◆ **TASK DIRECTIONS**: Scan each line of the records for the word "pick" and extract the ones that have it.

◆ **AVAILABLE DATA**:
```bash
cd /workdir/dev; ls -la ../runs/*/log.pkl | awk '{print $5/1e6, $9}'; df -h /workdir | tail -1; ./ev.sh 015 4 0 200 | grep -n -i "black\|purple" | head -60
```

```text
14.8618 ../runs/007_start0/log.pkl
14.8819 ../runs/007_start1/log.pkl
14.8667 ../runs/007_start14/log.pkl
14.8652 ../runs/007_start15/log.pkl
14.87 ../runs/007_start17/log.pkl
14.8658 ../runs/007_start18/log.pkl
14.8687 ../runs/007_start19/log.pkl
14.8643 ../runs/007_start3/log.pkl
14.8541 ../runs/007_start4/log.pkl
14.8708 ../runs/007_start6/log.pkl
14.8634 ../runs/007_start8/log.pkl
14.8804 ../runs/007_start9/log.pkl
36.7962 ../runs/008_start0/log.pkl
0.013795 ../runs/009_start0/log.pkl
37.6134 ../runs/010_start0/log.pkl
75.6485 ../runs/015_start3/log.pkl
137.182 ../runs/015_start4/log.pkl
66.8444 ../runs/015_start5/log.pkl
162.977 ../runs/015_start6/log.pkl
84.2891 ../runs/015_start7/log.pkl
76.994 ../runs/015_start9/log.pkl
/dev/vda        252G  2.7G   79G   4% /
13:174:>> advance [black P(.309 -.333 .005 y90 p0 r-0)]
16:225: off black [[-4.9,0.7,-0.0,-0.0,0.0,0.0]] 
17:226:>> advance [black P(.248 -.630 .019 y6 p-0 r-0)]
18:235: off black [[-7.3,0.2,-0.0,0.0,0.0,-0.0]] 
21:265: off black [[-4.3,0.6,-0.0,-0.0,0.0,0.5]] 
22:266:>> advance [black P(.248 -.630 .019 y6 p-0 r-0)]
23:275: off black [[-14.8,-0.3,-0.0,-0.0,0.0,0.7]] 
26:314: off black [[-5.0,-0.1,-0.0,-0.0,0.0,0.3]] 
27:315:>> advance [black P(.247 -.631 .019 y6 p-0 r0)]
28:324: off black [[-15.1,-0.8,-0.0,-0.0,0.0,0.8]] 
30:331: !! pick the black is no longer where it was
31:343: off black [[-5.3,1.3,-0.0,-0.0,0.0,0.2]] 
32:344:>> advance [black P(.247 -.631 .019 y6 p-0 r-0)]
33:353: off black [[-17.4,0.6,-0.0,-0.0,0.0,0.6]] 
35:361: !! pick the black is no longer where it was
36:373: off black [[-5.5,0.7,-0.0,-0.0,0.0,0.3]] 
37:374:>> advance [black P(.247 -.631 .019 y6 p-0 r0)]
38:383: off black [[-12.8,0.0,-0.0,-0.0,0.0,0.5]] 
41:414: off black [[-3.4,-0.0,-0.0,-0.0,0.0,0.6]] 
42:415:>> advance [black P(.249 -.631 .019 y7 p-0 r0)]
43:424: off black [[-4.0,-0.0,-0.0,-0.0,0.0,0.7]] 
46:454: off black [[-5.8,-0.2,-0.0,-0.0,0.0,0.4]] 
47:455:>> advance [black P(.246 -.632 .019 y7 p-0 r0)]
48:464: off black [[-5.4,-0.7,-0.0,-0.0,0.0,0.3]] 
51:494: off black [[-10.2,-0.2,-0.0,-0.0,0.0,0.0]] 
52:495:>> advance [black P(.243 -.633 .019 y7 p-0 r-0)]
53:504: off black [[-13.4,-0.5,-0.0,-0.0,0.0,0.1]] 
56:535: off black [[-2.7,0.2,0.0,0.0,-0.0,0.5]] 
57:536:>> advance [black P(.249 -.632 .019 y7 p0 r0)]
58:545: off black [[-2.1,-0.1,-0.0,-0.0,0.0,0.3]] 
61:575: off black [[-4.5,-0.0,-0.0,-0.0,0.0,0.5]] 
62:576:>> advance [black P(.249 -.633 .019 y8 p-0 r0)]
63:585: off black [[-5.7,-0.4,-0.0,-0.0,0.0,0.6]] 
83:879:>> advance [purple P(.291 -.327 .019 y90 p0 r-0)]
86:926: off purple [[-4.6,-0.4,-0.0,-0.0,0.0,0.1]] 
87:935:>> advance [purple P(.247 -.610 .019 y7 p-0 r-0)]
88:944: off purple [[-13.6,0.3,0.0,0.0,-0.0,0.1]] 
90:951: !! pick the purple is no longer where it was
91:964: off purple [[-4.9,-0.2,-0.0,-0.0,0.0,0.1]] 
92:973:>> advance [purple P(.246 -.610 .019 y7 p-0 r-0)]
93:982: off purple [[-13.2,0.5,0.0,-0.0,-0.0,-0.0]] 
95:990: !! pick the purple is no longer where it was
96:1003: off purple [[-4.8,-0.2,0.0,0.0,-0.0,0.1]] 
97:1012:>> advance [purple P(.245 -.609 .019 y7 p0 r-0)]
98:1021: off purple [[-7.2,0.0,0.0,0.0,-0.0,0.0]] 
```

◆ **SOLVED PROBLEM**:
30:331: !! pick the black is no longer where it was
35:361: !! pick the black is no longer where it was
90:951: !! pick the purple is no longer where it was
95:990: !! pick the purple is no longer where it was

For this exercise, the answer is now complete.